According to the experts at the Fraunhofer Institute for Solar Energy Systems (ISE), who are researching solar roofs, the most rewarding approach would be to concentrate on smaller systems, especially in places where the electricity can be used directly, such as toll booths or tunnels – or at motorway service stations such as Hegau-Ost on the A81 in Baden-Württemberg, where a pioneering solar roof demonstrator has been producing green electricity since 2023.

PV roofs for cycle paths represent an interesting alternative. This is because their slimmed-down design reduces costs while also protecting cyclists from the weather. This is an option above all for big cities, where open spaces for electricity production are hard to come by and expensive to boot.

Germany’s first cycle path with a PV roof, which spans a section of approximately 300 metres in length, was installed at the Freiburg exhibition centre in 2023. The electricity produced by the roof supplies the laboratories of the adjacent Fraunhofer ISE, which launched the pilot project in collaboration with the city of Freiburg and energy supplier Banova.

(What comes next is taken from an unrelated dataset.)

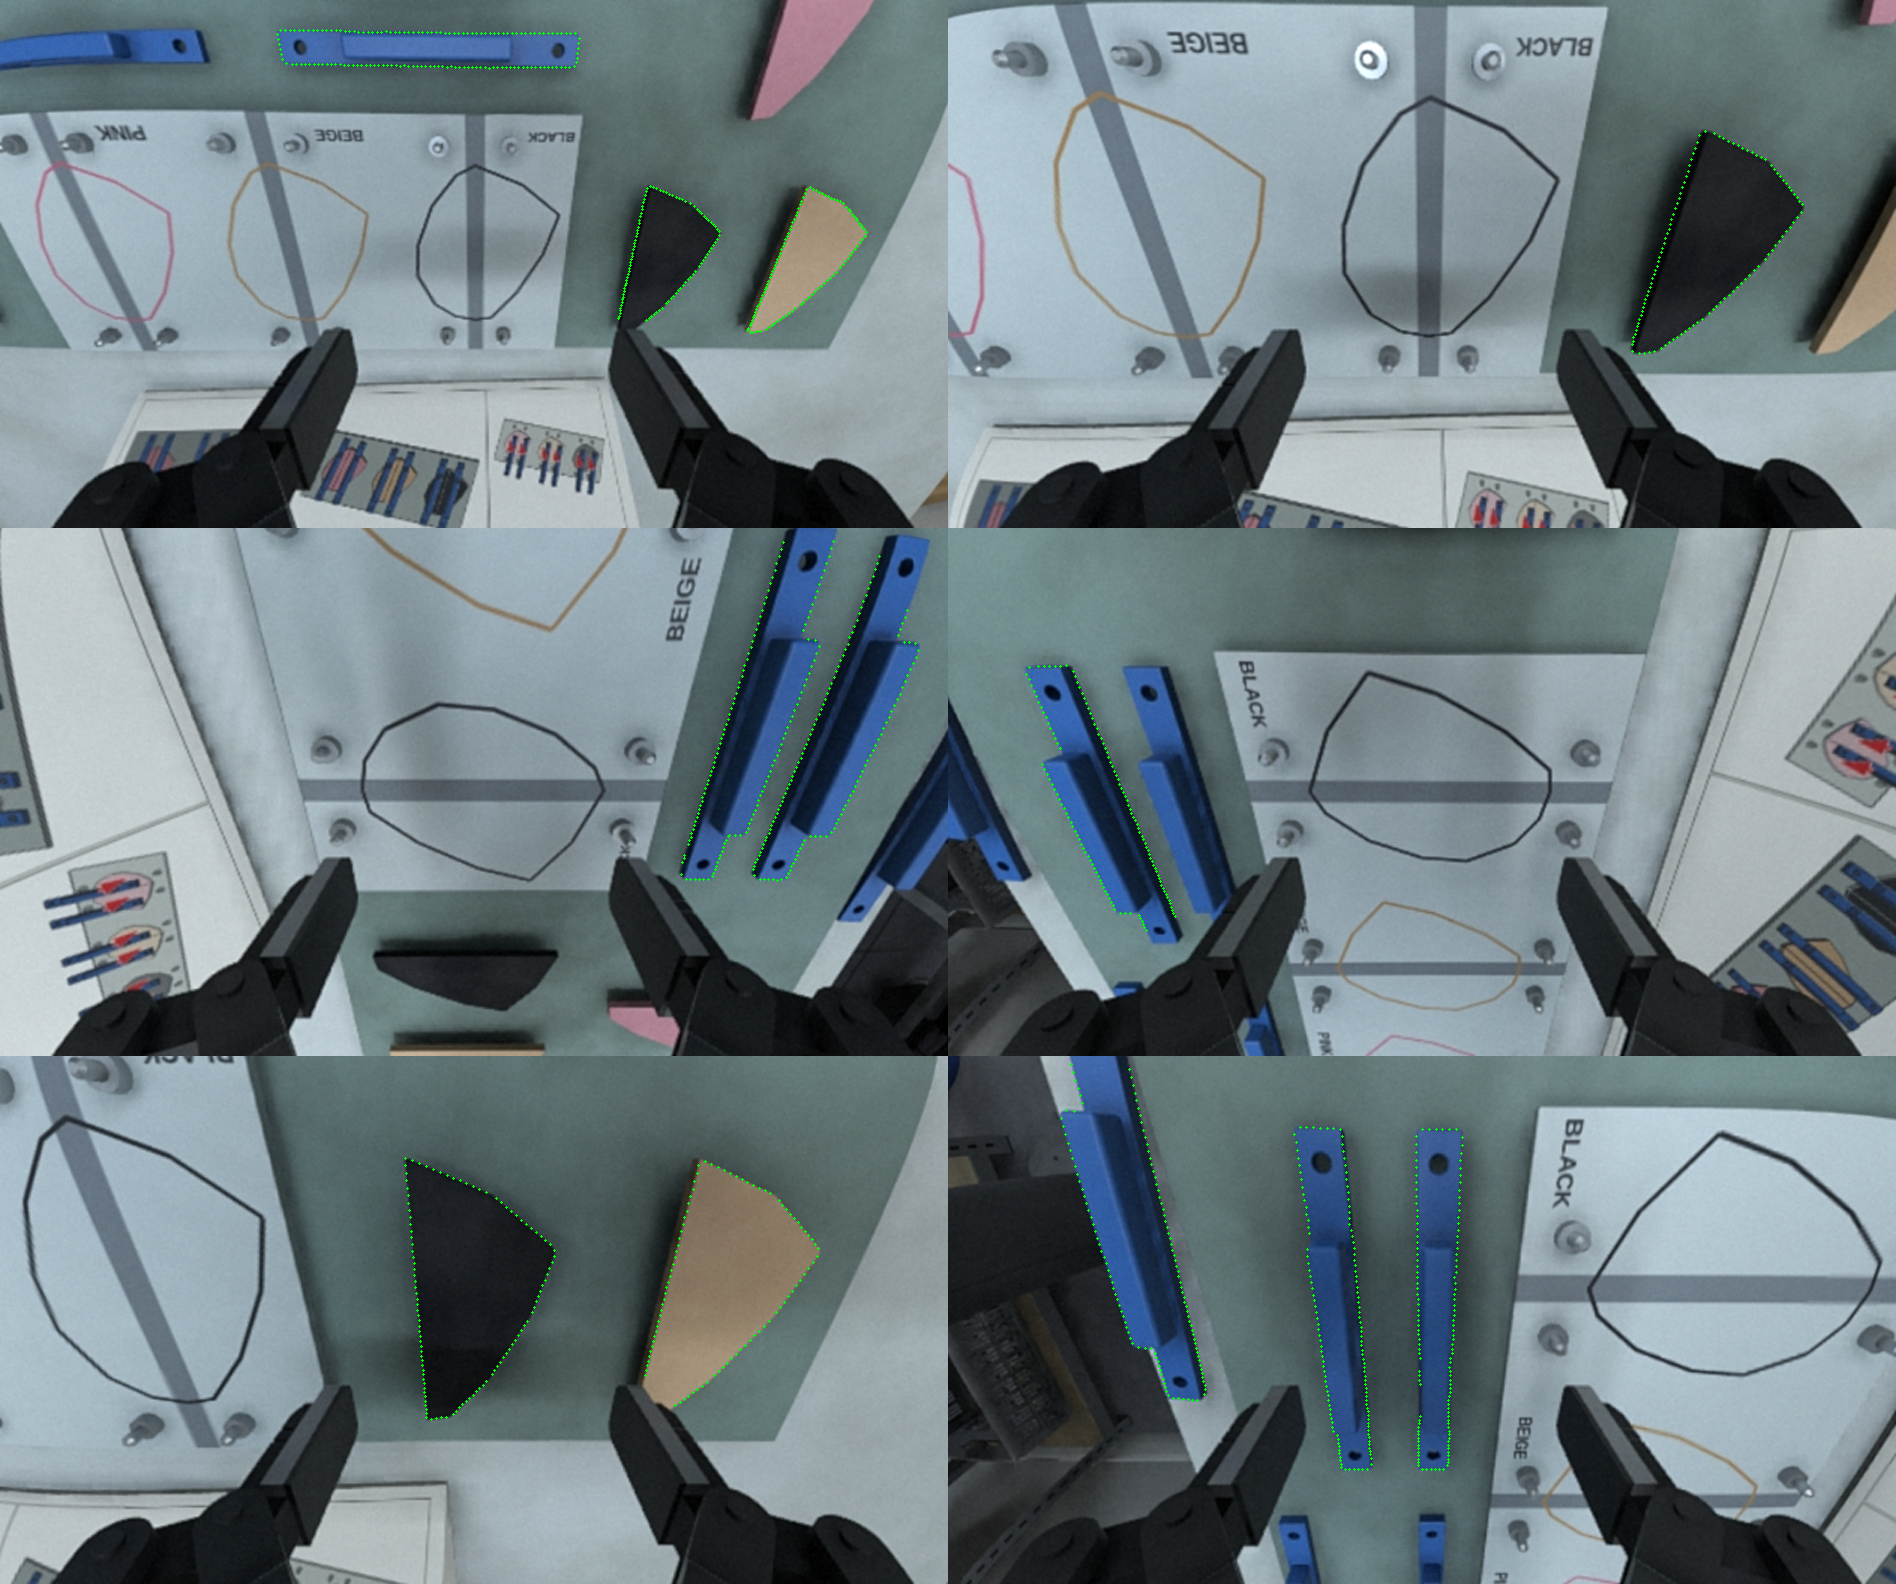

The partners have invested around one million euros in the project. This is just a quarter of the amount invested in the similarly powerful roadway roof at Munich Airport – but still twice as much as a conventional rooftop system of comparable size would cost. The PV cycle path roof is therefore not an economical option, although the experience gained will be used to further reduce costs in future projects.

However, it would work out cheaper to equip the noise protection walls and embankments on German highways with solar cells. In purely mathematical terms, according to an analysis by the Federal Highway and Transport Institute (BASt), enough electricity could be generated for around 1.2 to 1.8 million households in this way. Pilot projects on noise barriers have already been implemented near Aschaffenburg and Neuötting in Bavaria. Fraunhofer ISE is also working on modules that can be integrated into existing walls, which will at the same time perform their main task of reducing road noise even better.

The verges of motorways and federal trunk roads offer even more potential for photovoltaic use. According to the BASt analysis, if this potential were to be fully realised, it would be possible to supply between eight and 16 million households with solar power from the roadside. Photovoltaic systems on motorways are already no longer confined to the solar technology margins, however: since 2023, in a move which has significantly speeded up the approval process, solar parks have been privileged under building law if they are to be installed within a 200-metre-wide strip extending out from the edge of the road.

Last year, for example, the energy supplier RWE commissioned several large solar parks on the A44N in North Rhine-Westphalia. An expansion is already planned. So there are strong indications that the low-hanging PV fruit on Germany’s roads will be harvested first – for as long, that is, as it takes for the hour of photovoltaic cycle paths and solar roofs to finally come.